Being a janitor for a hospital at the age of 17 isn’t all that glamorous.  Holding a mop is a scarlet letter for your station in life, but it doesn’t exactly color you red, it paints you invisible to all except your own kind, or those that have their own agendas as to why they choose to acknowledge you.  Typically, it’s because you are young, vibrant, strong, and offer banal and carnal promise to those whose’ eyes you turn.  There was a lot of that in hospitals back then, and even now while somewhat more constrained and harnessed, that frenetic undercurrent of primal tension is very much alive, and becomes the source of discordance, unbinding team unity for the most part whenever it rears its’ overeager and energetic head.  In other words, prime rib is prime rib regardless of where you work.

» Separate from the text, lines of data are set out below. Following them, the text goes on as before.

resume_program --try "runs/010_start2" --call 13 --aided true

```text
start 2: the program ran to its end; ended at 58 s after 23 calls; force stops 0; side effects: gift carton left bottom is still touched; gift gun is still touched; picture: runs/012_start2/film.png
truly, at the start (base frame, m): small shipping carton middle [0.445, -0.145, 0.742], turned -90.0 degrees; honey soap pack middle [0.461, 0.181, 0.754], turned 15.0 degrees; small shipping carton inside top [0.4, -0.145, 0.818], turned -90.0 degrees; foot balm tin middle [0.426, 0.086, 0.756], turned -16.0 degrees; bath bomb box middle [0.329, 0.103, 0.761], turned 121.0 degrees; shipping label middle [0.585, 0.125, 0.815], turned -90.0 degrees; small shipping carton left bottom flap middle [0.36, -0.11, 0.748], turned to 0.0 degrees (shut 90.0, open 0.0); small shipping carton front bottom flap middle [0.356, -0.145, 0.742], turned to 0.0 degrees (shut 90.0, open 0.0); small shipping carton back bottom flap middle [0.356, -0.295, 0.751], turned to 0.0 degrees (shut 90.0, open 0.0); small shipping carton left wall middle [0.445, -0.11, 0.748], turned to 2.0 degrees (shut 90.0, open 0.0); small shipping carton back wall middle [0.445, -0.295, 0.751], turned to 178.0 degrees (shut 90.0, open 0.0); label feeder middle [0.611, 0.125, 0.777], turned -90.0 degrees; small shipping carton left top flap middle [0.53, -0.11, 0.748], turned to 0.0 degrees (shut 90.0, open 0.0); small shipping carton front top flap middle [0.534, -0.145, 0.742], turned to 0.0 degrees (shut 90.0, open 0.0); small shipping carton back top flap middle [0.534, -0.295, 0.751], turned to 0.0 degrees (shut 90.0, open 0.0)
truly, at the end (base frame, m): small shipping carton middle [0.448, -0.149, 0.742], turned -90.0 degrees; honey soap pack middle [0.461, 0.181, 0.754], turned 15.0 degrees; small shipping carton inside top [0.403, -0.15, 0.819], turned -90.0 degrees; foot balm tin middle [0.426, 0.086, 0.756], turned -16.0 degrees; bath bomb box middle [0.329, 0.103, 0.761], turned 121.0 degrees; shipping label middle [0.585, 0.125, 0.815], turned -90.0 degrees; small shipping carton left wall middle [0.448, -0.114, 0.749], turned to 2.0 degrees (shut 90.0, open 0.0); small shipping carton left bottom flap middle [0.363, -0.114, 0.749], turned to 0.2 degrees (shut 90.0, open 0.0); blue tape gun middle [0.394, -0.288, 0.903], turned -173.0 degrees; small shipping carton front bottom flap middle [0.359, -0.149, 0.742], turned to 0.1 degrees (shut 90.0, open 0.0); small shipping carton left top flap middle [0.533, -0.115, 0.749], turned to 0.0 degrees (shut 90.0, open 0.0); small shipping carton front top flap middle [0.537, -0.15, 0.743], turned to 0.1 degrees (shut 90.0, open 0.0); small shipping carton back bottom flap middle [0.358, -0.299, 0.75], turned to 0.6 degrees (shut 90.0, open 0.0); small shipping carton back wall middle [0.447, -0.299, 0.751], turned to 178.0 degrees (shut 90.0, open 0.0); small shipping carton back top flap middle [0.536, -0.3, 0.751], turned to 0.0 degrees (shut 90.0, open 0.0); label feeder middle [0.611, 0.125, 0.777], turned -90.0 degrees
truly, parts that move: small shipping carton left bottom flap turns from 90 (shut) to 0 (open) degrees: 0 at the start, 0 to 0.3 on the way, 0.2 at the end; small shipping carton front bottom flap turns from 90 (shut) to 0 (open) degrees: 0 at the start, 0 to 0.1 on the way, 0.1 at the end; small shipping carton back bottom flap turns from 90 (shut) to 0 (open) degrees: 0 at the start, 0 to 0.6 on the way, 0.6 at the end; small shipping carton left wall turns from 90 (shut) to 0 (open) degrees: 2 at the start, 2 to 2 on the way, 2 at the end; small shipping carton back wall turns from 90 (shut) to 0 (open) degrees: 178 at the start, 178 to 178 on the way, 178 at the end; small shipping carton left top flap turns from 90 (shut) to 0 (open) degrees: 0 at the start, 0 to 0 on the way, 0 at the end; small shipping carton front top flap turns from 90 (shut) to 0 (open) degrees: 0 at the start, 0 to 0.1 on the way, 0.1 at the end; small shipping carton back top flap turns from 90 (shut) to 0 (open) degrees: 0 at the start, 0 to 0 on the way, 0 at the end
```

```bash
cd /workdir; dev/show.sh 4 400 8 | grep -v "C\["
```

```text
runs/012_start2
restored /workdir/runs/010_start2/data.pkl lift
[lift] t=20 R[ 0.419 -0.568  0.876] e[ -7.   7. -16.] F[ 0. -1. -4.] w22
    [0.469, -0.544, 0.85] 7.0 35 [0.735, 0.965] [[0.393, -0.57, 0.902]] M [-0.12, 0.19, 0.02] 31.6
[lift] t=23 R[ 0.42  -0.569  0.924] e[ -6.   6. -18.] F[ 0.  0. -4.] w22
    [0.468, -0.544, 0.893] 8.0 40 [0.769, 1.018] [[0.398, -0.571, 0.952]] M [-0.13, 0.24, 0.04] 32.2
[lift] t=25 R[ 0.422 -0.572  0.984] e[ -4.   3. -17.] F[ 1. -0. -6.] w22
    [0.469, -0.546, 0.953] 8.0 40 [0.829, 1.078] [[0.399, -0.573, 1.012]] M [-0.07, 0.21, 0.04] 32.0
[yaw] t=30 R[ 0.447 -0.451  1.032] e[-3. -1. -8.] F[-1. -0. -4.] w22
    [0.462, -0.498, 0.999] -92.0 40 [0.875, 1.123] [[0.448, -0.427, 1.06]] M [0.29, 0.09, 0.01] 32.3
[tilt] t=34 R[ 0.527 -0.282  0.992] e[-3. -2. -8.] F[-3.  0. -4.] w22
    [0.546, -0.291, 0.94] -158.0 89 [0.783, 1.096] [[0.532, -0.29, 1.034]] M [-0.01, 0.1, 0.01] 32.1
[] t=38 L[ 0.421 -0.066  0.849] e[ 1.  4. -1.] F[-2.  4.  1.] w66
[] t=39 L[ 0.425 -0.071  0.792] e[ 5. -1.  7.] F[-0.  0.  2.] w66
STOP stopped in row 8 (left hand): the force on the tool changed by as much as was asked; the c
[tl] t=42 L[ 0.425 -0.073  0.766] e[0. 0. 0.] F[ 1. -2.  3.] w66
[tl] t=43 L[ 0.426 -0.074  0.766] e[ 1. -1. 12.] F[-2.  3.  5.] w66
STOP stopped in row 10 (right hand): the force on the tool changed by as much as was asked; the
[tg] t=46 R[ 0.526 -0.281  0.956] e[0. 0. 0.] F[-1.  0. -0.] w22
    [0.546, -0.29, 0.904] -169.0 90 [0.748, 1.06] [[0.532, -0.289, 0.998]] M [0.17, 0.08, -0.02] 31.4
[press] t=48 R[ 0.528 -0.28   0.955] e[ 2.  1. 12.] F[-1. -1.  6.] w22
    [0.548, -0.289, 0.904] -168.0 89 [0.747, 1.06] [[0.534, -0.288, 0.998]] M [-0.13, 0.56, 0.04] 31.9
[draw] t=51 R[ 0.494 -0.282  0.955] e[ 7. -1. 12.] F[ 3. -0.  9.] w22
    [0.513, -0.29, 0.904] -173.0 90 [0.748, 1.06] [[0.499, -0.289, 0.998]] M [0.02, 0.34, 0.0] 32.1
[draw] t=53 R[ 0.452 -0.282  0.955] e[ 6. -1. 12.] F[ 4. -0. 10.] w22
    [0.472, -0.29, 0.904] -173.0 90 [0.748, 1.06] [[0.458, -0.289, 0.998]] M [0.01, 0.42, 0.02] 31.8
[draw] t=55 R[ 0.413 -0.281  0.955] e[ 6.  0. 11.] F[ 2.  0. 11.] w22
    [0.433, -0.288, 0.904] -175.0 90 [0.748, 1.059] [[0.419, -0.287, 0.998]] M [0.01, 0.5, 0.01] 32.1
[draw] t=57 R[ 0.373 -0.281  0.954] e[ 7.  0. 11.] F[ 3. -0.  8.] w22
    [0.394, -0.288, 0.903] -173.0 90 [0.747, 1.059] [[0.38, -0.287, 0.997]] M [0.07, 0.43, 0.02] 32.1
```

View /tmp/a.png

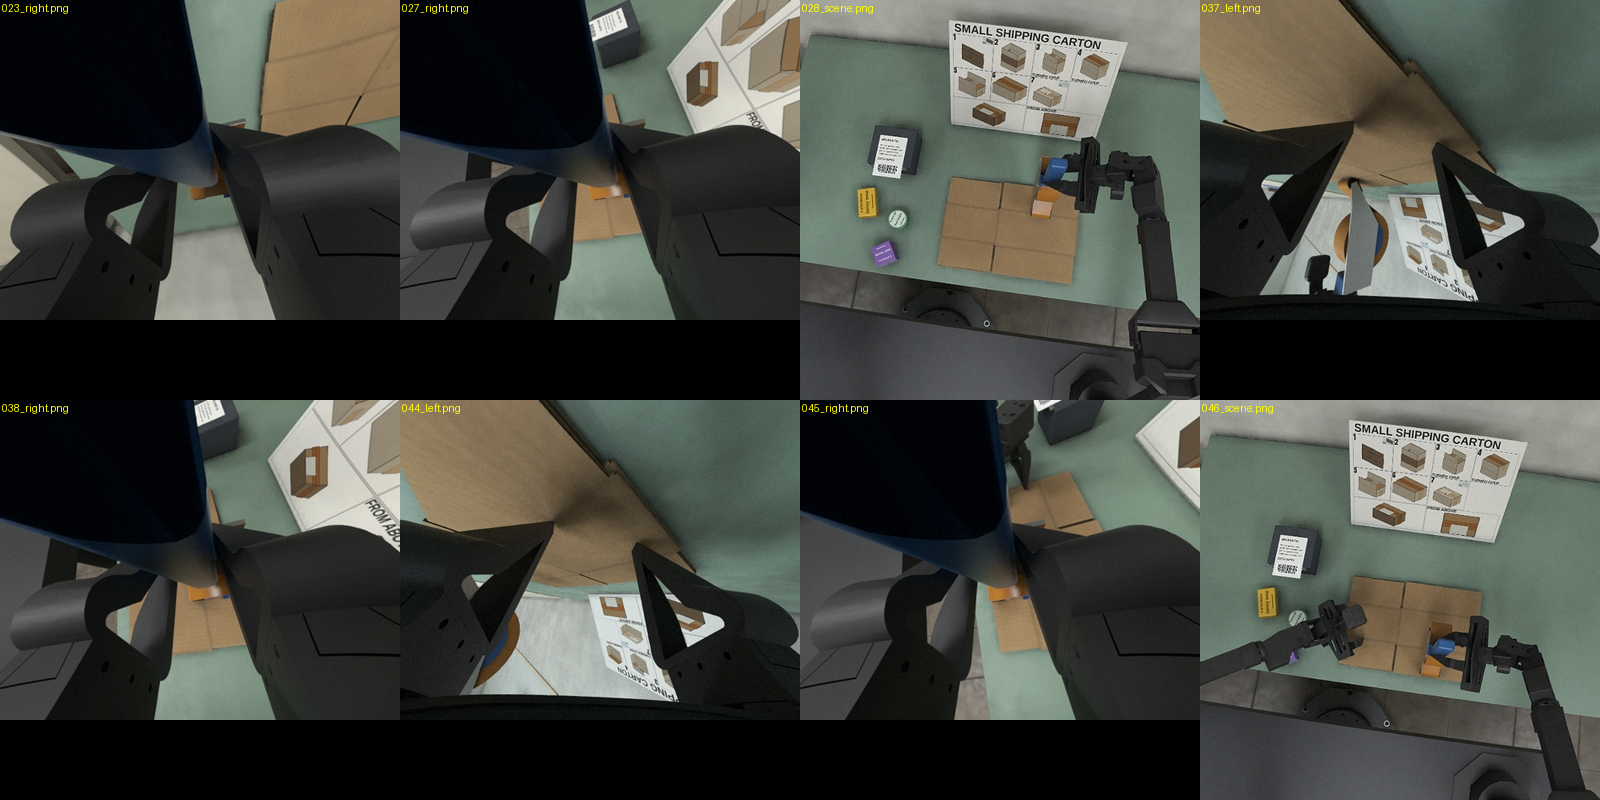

As I gathered my, broom, mop bucket, sprays, scents, and whatnot, I started pushing my janitors’ cart down the hall, in retrospect, had it not been for my lack of gristle and patchy beard, I’m sure I resembled a modern day homeless person, talking to, shoving, and guarding the clutter of all my worldly possessions in a rusty supermarket shopping cart.  My immediate mission was to go from nursing station to nursing station, on all four hospital floors, pick up their trash, and shove it down an old garbage/linen chute, and later go to the sub-basement and burn it all in a furnace room that looked like the gateway to hell.  It probably did have “Dante” written all over it, worse yet, the stuff going into that inferno was putrid, organic, and most likely misplaced parts, pieces, and excised pernicious humors of God knows what, from God knows whom?

It was a dispassionate process for me.  I tried not to overthink it, a protective mechanism no doubt to avoid getting involved, emotionally or intellectually.  Either would have been counterproductive, potentially precluding me from being able to function in any sort of clinical capacity, and more importantly, wouldn’t have changed a thing.  Aside from recalling it for the purpose of this story, it was just part of the job, one that exists today albeit with a shinier job description and title, along with newer and more stringent rules and regulations.